The title story, "Sam the Cat," is about a guy who constantly attempts to find comfort in his life. He constantly dates women and enjoys sex in a vain attempt to settle into society.

At a bar, Sam's eyes follow a pair of legs from the ground up - along the calves, thighs, midsection, up the back, the neck, and finds himself convinced that this is what he is looking for. The head turns quickly and he is staring eye-to-eye with another man. This does not align with his world view, but he somehow finally feels comfortable.

This is the type of story Klam is going to tell. He deals with the emotions that people feel. He is bold and uncut and tells the whole truth. The truth is not that Sam is gay or straight, but that he is thinking, feeling and discovering.

In "There Should be a Name for It," Klam details a beautiful relationship of love and happiness that is interrupted by an unplanned pregnancy. Jack treats his wife Lynn disrespectfully and leaves her and her mother to deal with the pregnancy. The mother's only advice comes in a foreign language: aborto, that is, abortion. Jack's tragic abandonment, both emotionally and physically of Lynn is Klam's social commentary of the harsh reality women face.
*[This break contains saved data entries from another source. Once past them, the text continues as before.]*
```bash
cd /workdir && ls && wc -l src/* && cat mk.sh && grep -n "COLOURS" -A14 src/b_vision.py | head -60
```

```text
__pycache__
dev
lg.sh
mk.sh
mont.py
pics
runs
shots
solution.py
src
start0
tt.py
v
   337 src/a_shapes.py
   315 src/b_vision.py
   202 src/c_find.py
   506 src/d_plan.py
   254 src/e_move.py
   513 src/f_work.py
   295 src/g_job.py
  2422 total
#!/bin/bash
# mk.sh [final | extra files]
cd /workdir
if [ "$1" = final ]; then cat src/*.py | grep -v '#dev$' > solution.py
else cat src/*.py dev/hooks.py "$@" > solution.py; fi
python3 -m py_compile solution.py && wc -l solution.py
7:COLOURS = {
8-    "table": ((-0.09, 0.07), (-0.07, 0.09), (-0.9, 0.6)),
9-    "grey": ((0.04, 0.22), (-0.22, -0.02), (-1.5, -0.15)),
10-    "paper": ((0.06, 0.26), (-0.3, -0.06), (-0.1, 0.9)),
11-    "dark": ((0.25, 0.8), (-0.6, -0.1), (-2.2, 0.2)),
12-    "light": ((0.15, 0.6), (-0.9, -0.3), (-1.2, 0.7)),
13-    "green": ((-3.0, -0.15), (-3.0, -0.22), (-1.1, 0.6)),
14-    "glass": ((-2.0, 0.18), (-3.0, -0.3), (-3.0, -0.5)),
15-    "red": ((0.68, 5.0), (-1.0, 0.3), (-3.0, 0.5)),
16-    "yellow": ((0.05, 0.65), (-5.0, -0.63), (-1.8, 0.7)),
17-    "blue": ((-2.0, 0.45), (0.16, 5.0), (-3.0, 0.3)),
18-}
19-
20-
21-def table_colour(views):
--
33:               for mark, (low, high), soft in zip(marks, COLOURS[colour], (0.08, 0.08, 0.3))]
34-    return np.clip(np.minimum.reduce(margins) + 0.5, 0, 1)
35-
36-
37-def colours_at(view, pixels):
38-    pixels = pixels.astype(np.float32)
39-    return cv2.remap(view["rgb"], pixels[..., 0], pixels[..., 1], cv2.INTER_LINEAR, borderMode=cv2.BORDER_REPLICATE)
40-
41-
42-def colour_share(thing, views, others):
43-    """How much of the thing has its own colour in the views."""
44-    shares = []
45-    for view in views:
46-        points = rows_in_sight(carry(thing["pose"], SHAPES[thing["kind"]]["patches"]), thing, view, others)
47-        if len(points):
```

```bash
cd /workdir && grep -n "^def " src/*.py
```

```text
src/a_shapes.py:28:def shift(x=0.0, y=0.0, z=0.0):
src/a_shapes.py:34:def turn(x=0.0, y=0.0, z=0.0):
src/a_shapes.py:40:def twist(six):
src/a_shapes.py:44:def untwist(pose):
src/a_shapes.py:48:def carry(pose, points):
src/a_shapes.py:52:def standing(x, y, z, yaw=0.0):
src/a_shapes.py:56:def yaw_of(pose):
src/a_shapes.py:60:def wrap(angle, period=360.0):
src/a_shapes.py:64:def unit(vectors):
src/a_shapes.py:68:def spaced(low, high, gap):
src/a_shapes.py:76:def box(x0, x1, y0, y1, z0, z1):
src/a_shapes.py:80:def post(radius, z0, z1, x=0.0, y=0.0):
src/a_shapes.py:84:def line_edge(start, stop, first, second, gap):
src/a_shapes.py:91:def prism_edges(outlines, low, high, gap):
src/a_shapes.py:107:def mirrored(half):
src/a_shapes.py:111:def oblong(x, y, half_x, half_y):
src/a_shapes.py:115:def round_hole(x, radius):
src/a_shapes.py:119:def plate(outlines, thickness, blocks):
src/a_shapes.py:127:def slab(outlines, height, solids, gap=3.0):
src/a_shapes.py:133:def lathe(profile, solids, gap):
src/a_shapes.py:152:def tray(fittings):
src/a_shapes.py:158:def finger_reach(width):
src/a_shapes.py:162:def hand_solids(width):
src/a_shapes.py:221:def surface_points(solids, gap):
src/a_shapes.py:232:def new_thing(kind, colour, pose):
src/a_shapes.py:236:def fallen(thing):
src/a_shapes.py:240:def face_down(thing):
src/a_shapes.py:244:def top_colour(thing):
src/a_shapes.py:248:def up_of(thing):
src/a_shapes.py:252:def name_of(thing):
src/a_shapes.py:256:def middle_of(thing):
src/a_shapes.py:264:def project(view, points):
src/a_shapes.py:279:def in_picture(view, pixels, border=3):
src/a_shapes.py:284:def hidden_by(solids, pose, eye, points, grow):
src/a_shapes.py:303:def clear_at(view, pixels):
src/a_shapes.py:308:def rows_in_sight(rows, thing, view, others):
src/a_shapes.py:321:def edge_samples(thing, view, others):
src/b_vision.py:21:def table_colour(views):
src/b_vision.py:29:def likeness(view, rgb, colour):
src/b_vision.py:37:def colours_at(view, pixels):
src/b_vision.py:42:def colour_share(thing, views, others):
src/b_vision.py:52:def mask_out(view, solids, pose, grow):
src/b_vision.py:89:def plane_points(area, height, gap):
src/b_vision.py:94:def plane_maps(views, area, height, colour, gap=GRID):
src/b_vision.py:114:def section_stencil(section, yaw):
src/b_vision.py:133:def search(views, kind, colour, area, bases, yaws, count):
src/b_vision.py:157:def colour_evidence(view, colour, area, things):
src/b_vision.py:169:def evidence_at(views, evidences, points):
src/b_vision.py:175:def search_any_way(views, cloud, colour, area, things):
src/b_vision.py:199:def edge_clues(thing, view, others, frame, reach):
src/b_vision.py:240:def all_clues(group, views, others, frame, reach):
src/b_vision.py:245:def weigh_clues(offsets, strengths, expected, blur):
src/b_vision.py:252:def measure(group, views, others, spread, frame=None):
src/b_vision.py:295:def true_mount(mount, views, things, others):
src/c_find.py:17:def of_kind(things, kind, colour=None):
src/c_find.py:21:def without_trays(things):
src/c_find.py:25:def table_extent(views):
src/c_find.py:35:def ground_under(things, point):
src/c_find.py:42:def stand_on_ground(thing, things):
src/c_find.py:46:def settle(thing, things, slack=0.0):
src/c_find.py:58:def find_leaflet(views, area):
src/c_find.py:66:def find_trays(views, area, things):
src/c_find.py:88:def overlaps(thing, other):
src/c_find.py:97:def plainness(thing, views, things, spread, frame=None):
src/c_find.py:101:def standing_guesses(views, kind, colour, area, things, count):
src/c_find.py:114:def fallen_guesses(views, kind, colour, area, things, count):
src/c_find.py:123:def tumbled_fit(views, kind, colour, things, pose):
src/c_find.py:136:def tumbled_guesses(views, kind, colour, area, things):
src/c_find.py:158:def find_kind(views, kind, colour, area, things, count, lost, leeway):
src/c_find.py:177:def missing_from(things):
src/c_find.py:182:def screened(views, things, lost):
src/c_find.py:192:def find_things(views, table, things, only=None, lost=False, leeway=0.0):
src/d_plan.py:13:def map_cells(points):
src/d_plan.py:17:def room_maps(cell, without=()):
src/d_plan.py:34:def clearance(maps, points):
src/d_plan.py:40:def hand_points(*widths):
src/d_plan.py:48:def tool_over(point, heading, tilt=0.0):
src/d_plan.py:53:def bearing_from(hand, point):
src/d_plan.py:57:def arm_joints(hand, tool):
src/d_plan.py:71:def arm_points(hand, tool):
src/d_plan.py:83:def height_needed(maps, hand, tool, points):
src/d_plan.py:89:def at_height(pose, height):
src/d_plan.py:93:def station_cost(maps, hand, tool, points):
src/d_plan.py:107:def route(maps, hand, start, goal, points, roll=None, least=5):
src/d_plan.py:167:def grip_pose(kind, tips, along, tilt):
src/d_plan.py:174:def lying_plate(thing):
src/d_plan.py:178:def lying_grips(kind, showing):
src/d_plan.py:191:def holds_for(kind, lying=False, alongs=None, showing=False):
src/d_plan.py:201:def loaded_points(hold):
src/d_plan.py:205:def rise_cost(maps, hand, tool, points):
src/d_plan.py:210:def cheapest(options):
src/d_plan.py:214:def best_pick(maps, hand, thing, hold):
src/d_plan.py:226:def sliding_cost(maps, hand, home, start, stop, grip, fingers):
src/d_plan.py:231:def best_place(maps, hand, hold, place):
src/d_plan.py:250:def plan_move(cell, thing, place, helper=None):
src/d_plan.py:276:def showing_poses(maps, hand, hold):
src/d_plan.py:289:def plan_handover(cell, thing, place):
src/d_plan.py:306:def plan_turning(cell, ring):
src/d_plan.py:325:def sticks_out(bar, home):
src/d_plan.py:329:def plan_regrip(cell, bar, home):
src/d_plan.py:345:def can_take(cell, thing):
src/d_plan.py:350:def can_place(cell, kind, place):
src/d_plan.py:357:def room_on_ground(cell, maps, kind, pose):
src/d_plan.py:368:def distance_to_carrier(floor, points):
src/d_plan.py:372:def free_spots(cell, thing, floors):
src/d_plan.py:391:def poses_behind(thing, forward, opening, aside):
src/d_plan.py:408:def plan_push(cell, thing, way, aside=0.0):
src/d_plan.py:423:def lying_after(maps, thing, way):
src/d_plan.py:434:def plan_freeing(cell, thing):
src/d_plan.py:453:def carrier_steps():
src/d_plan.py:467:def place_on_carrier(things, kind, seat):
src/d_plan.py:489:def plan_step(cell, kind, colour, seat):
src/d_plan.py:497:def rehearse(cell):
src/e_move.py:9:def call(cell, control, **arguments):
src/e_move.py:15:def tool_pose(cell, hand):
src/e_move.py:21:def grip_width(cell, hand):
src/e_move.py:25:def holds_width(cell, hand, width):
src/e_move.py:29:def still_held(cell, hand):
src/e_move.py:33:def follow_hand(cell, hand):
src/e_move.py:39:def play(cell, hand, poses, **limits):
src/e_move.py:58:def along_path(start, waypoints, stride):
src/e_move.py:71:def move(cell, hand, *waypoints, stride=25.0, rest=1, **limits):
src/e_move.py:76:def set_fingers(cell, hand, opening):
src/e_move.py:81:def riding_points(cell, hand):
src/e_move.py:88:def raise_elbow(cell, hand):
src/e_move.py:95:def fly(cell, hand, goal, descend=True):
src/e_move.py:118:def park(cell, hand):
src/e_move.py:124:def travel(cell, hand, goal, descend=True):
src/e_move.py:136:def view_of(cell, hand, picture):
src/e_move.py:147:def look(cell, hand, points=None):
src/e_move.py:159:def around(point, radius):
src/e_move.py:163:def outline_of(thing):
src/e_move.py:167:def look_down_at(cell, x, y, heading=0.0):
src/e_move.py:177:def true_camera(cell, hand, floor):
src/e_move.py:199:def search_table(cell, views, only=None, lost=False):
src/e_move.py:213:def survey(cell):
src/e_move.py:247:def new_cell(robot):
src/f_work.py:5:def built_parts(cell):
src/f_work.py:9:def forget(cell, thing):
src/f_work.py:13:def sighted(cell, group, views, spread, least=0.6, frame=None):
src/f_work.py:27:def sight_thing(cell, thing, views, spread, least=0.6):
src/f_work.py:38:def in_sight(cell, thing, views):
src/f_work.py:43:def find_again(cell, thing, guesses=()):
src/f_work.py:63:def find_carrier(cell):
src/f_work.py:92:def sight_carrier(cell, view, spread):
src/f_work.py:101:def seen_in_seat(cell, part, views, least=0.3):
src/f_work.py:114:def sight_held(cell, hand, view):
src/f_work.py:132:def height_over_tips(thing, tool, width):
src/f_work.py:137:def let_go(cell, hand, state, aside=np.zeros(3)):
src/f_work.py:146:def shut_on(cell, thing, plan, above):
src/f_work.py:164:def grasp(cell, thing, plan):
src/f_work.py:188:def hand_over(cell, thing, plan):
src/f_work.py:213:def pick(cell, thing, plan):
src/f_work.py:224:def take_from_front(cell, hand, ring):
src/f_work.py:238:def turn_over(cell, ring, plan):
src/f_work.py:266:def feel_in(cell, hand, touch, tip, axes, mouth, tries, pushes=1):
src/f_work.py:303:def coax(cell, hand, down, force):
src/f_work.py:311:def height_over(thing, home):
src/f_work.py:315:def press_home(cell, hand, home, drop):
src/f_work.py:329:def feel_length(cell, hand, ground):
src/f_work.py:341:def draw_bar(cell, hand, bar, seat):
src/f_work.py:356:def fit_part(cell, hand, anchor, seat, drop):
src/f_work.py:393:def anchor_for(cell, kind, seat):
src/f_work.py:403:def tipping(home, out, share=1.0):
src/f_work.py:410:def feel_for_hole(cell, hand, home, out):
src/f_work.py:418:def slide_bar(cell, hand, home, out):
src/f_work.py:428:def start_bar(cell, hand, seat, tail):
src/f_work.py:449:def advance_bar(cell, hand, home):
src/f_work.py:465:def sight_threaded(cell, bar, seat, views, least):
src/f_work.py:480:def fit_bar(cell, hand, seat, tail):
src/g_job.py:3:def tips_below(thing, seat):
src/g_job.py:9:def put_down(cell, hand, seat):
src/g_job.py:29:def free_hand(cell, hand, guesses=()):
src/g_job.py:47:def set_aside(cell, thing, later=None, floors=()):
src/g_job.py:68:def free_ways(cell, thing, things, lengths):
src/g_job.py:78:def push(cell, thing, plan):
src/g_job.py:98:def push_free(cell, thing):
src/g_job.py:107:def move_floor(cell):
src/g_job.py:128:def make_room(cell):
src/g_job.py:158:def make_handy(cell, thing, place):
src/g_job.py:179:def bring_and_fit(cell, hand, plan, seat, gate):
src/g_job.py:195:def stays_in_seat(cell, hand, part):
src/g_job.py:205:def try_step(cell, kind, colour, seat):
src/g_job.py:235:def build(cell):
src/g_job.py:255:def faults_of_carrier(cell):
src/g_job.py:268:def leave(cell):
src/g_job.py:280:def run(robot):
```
Klam has a voice that is shamelessly honest. His article on romancing the drug ecstasy in the New York Times Magazine is a perfect example. He is relentless in his pursuit of accuracy. Although hard to accept, the quality is necessary to get attention.

Through his stories, Klam invents the reality of individualism - the notion that events happen differently to different people and that there are no standard rules for response or reaction. From the outside looking in, perhaps that is the notion readers have the most trouble dealing with.